Back to MR. Nicole Kidman should have taken lessons from Jim Broadbent in how to handle a badly written ham part. She's nice and tall, though. (Another by the way: why don't directors let their myopic stars take out their contact lenses when they're being filmed? They are professionals: surely they can kid on they can see? It's painful to watch poor Nicole and Michelle Pfeiffer and Vanessa Redgrave, and others I can't remember offhand, when their beautiful bloodshot eyes come into romantic close-up.)

And Ewan McGregor: I can watch him in anything . The Parkinson show last night was a bit difficult. Our Ewan was definitely uneasy next to the touchy-feely Kidman; and I understand why he took off to the wilds after Moulin Rouge. It must have bee such a relief to wrestle with real anacondas, and machete off curling vines and tendrils that wanted to strangle him - no discomfort there. He clearly can handle a proper jungle, whereas last night you felt like shouting, 'Heh, you! lea' the boy alane!'

C. Gatsby.

Craig Brown

All became clear the night I heard Craig Brown say, 'We're au fait with the sitaution.' You could hear the sighs throughout the land. 'Heh! Hear that? Au fait. Guy's a wee mad genius.'

He's not, of course. But Scotsmen, inarticulate, tongue-tied, dominie-ridden, are so mesmerised and terrified by small tubby men with a way with words and a Scots accent (cf. Tam Cowan - of whom more later) that they let them have whatever they want.
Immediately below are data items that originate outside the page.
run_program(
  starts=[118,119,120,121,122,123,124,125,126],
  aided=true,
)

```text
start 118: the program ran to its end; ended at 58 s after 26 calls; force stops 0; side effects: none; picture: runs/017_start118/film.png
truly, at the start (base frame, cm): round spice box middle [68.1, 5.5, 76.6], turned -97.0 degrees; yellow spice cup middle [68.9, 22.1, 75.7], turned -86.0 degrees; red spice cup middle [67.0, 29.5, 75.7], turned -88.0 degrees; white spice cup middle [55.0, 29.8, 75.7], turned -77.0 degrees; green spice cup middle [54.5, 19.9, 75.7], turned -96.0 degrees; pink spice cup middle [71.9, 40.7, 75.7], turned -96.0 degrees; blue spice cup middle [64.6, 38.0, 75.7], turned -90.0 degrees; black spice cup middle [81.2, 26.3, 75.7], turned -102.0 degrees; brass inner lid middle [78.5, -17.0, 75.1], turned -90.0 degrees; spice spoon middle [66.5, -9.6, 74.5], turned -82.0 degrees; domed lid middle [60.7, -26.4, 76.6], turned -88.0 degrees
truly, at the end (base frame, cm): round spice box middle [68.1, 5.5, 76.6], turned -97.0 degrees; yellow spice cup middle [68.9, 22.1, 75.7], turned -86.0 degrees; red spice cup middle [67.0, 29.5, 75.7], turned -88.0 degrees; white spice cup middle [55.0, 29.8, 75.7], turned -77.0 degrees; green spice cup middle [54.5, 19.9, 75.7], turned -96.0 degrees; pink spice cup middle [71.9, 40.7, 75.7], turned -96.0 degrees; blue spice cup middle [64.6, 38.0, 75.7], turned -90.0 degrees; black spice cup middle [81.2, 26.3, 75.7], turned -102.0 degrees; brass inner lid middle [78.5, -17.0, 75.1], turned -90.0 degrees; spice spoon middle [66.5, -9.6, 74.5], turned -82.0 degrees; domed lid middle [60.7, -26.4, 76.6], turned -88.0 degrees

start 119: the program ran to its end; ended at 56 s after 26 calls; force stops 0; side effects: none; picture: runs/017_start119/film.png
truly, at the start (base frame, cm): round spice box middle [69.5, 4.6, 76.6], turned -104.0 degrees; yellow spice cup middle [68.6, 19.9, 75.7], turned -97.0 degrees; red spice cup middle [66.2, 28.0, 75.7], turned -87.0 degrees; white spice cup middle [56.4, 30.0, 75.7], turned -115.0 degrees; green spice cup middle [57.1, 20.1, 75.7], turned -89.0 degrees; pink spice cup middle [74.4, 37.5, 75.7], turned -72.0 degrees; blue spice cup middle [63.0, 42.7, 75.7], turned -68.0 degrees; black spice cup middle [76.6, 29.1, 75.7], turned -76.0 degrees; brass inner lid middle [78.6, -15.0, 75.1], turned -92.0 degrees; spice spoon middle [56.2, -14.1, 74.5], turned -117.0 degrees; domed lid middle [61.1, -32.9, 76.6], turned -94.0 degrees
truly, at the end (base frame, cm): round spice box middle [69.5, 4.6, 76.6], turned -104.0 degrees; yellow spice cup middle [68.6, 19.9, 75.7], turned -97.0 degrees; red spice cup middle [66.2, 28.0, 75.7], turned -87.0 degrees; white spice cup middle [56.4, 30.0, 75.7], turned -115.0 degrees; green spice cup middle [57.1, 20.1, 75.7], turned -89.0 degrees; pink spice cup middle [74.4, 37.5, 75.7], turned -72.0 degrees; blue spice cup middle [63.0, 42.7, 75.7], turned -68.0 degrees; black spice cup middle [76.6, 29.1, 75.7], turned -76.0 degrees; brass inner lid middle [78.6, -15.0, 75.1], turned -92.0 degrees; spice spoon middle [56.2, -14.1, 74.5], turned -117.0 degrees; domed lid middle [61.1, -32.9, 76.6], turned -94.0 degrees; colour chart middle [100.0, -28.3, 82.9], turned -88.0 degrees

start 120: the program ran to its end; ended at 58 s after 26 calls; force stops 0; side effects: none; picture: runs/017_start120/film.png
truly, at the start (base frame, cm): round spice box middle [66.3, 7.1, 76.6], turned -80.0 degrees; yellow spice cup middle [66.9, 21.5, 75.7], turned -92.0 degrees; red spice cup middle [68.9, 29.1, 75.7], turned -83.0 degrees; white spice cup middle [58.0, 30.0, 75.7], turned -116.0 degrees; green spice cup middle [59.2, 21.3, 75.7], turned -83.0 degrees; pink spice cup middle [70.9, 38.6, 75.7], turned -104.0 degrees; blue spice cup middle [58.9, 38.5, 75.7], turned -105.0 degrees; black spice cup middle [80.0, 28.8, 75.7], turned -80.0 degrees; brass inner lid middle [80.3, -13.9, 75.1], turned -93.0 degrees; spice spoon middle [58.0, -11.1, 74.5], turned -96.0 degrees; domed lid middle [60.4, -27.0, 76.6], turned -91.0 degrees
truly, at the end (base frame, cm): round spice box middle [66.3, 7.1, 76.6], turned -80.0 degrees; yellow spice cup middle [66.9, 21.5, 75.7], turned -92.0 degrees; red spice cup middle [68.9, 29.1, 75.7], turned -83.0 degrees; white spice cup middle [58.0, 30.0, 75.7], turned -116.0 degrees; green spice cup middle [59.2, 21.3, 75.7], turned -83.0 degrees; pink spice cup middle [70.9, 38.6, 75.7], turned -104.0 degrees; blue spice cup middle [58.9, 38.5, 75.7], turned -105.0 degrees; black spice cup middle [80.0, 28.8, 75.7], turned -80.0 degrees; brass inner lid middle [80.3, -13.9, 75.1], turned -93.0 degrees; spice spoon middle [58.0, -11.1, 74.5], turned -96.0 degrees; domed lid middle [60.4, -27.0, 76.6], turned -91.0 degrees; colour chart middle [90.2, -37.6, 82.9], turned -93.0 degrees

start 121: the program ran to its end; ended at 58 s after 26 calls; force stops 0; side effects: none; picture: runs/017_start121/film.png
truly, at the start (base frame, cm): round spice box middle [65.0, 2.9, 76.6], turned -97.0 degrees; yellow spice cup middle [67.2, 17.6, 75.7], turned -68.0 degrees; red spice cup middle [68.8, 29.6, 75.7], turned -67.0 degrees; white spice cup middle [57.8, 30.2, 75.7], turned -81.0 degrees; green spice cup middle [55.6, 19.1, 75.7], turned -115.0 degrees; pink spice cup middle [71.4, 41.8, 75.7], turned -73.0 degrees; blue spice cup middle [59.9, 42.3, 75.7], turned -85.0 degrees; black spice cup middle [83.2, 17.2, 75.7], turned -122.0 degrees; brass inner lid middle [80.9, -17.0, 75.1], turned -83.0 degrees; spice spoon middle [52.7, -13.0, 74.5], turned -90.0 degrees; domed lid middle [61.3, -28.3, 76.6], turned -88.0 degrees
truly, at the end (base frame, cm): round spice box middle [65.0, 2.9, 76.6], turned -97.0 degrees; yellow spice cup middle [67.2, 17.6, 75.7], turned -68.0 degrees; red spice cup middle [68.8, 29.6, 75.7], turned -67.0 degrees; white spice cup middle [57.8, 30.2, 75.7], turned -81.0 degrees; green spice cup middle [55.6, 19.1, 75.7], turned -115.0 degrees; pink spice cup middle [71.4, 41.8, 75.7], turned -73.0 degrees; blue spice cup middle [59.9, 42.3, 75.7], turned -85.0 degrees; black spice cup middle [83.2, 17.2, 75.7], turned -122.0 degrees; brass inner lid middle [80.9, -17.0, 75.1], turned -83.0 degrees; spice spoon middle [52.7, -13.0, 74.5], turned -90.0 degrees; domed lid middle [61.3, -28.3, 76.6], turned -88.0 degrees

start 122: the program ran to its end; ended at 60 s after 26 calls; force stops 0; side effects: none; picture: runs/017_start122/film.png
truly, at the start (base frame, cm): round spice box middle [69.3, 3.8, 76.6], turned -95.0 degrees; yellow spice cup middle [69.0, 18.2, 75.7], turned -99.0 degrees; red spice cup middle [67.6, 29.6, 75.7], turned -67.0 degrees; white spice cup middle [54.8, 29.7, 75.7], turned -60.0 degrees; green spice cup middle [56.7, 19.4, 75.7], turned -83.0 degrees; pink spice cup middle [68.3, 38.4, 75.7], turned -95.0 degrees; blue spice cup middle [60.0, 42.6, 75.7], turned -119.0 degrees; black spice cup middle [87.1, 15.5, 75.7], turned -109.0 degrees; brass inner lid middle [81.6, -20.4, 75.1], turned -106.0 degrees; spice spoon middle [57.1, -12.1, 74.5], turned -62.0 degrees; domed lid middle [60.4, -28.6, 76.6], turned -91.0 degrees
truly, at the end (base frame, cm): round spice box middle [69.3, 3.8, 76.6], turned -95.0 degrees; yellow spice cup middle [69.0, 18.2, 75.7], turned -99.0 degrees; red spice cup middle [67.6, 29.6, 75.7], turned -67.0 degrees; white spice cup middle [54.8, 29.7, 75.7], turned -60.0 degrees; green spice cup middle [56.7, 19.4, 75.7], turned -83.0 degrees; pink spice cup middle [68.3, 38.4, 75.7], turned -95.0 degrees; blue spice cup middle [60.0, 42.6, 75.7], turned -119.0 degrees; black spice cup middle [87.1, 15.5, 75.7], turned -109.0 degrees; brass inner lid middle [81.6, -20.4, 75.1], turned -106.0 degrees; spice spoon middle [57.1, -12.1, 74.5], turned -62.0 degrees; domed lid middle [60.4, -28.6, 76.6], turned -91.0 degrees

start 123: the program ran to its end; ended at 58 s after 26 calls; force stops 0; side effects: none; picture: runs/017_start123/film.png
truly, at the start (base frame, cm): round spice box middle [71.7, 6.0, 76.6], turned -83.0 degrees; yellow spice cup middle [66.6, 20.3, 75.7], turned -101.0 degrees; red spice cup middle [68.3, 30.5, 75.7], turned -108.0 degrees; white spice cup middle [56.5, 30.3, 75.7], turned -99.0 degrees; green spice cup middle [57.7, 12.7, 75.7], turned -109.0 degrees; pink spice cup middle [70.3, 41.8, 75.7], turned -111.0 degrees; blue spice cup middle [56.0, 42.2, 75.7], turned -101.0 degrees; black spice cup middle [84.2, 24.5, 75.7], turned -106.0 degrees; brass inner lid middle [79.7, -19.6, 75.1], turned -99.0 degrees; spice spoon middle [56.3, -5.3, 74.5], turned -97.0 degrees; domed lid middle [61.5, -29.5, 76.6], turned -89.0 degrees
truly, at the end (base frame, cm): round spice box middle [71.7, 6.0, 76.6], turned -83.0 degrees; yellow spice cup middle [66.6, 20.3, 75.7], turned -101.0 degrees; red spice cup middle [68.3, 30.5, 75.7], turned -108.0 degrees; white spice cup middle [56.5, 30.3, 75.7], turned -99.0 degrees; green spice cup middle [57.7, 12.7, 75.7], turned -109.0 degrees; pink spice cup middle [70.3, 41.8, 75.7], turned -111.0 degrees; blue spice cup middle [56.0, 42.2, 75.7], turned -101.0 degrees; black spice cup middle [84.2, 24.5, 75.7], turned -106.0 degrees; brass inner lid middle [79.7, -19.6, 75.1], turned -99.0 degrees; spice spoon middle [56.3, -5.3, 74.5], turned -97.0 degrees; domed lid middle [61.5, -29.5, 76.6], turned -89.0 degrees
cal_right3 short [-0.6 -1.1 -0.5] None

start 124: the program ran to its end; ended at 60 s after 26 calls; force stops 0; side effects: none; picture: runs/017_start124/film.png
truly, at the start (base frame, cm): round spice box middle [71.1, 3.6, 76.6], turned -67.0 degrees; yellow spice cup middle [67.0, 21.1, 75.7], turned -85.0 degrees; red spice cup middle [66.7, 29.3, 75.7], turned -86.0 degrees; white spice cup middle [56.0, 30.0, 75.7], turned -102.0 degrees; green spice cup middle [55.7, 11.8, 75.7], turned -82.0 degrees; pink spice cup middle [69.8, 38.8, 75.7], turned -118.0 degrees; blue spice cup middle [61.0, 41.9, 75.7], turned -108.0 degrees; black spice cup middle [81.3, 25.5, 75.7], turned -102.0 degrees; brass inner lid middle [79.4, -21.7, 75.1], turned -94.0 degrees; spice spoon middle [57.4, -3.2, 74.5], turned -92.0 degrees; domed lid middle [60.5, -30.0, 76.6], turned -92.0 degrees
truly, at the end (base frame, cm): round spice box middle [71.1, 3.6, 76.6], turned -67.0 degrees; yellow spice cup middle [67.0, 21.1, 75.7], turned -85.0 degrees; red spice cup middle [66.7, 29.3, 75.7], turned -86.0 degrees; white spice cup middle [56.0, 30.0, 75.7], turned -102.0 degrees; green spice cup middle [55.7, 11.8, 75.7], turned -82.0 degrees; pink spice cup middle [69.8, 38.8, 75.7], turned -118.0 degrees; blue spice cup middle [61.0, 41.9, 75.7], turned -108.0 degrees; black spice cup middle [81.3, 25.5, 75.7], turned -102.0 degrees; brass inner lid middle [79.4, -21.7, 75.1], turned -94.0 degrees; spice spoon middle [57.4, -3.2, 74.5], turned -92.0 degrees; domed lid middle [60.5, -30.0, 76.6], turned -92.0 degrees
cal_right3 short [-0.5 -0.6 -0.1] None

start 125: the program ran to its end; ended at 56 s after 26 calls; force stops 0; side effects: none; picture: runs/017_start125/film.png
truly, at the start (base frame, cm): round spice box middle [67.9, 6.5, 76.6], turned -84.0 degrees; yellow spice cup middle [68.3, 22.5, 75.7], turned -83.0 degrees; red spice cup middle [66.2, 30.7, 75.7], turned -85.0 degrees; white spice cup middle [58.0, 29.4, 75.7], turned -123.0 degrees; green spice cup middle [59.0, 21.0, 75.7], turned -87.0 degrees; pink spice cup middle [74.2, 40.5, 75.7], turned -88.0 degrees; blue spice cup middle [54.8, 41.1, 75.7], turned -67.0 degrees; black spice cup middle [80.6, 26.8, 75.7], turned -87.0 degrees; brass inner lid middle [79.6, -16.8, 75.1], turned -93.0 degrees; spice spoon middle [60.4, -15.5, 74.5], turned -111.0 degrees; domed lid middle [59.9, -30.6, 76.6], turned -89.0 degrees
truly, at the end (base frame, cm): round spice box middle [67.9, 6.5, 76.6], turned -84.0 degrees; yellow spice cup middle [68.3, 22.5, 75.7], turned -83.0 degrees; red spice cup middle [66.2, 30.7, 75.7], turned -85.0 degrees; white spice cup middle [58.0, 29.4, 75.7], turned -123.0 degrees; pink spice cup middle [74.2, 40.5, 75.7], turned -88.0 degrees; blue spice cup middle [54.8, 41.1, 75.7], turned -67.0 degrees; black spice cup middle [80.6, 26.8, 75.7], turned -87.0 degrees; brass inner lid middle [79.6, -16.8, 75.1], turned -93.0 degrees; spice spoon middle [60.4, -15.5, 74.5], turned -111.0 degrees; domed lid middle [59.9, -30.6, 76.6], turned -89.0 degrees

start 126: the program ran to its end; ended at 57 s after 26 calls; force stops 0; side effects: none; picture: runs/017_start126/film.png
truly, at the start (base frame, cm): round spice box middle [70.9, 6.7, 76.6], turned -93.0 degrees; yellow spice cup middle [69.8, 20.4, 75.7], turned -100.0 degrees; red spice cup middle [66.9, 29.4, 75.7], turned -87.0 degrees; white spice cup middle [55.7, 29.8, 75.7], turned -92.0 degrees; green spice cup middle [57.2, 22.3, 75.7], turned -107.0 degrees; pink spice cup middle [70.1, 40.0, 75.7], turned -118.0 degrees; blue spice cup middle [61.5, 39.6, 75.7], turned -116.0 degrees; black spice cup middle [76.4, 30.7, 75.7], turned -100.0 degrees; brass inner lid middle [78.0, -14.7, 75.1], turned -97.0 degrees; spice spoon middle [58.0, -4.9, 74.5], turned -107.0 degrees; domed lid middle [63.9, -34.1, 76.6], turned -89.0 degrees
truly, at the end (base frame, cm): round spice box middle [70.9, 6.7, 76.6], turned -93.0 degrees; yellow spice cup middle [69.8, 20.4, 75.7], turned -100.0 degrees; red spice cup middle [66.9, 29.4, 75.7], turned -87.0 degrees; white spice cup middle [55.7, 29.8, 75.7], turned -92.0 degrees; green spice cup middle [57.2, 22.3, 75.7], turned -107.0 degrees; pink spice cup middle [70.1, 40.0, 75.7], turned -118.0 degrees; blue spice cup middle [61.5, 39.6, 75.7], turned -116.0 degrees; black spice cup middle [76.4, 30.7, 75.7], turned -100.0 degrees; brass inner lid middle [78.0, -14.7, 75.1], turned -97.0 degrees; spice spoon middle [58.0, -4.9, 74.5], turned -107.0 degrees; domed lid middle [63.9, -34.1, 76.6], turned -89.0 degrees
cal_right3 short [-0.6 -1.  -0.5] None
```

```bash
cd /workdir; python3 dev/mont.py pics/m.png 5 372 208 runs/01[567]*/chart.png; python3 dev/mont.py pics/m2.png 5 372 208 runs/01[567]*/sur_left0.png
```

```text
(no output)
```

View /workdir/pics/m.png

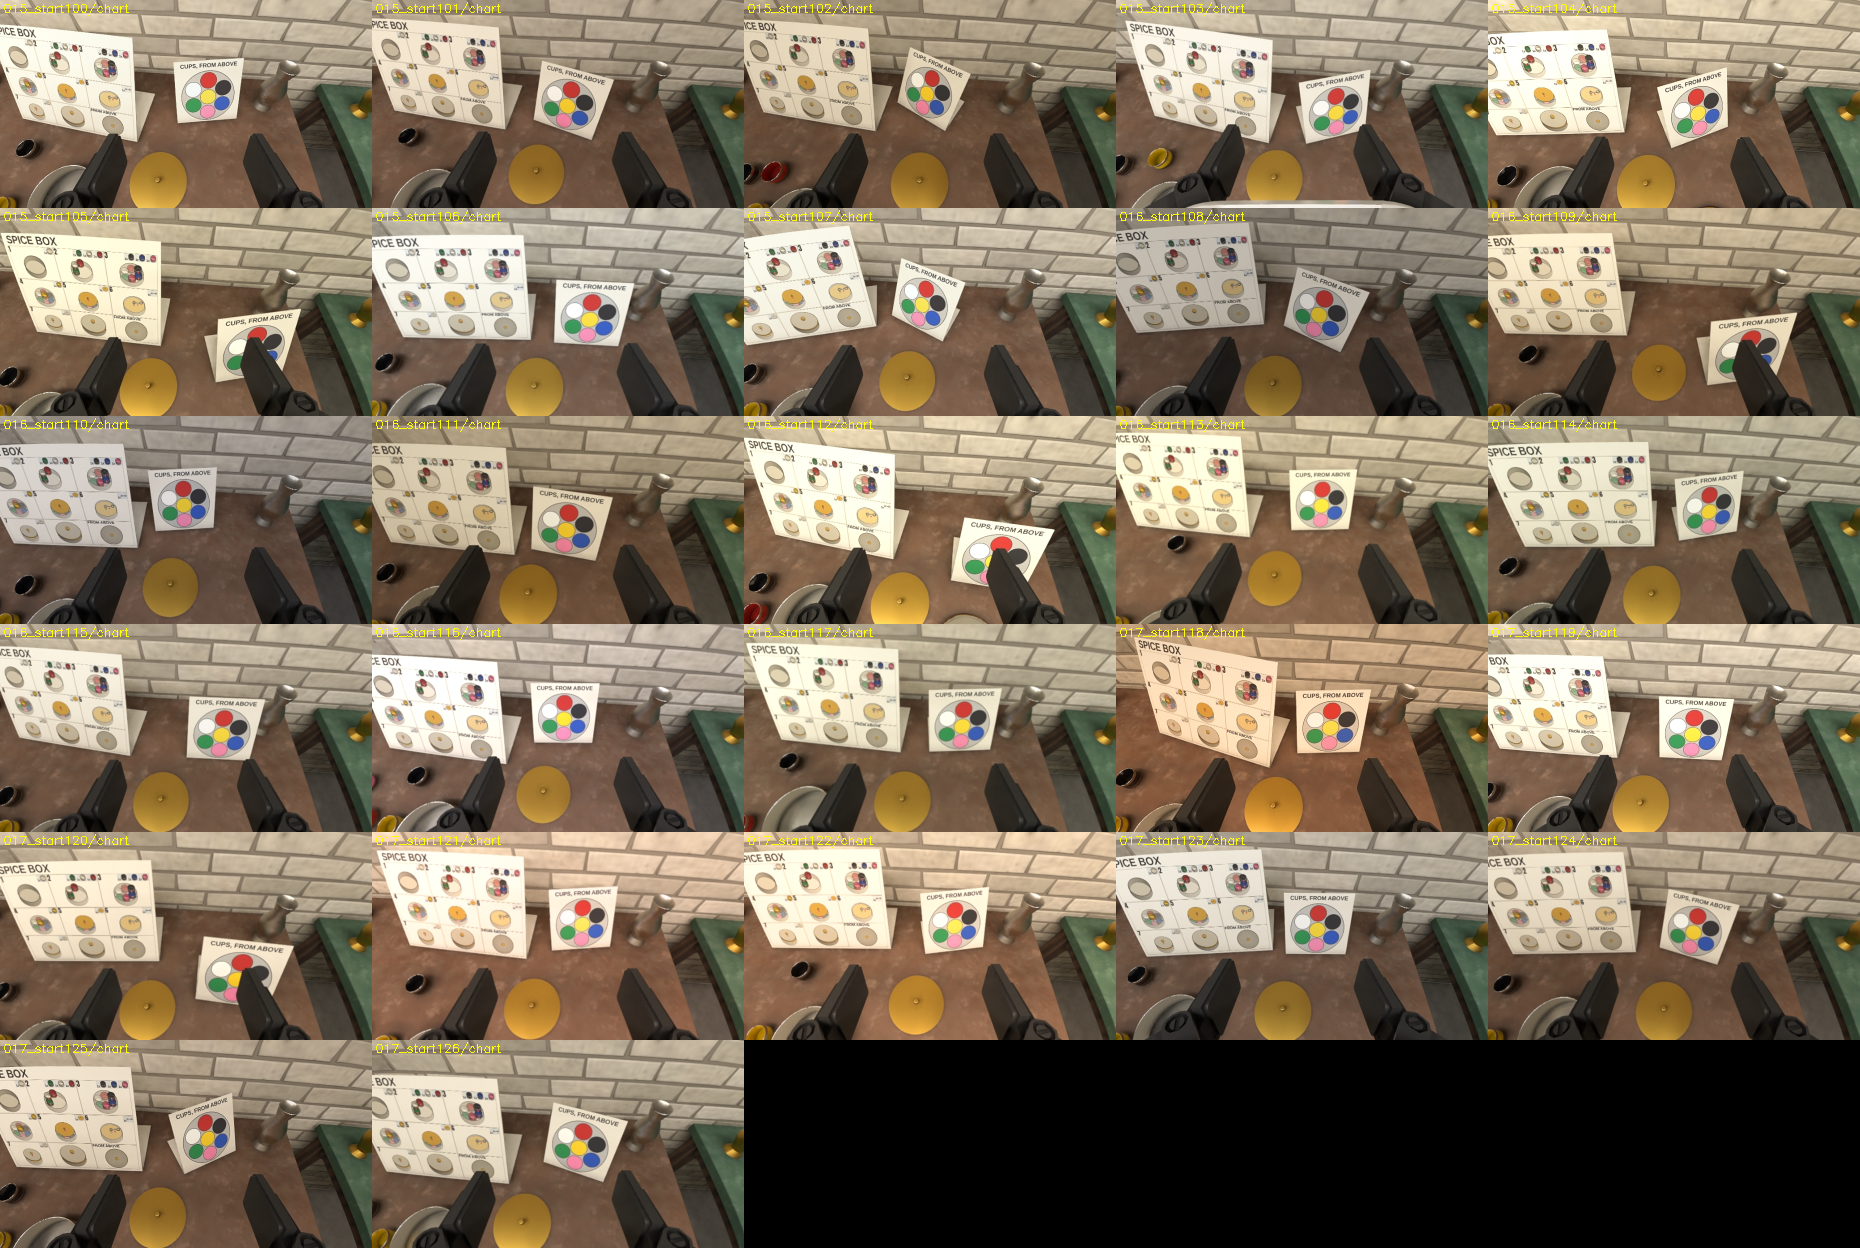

And I'm not just slagging the poor sad eejits in the Tartan Army. The SFA, the media: everybody's responsible for Brown having kept the job he's so duff at: football management. Using the best players in their best positions, honing set pieces and so on - picture Scotland team practices and all you think of is Brown ogling Colin Hendry as he lumbers up and down flexing his pecs.

Women know Brown couldnae run a menage - in the sense they use it doon the Waldorf. In the other sense, well, only some ju-ju there too can account for his much vaunted conquests. I cannot think of any other reason.

You think this is garbage? Watch the telly this Saturday, and whatever else happens, you'll see Brown, masterfully juggling his prepositions and subjunctives and compound clauses, in complete and perfect control.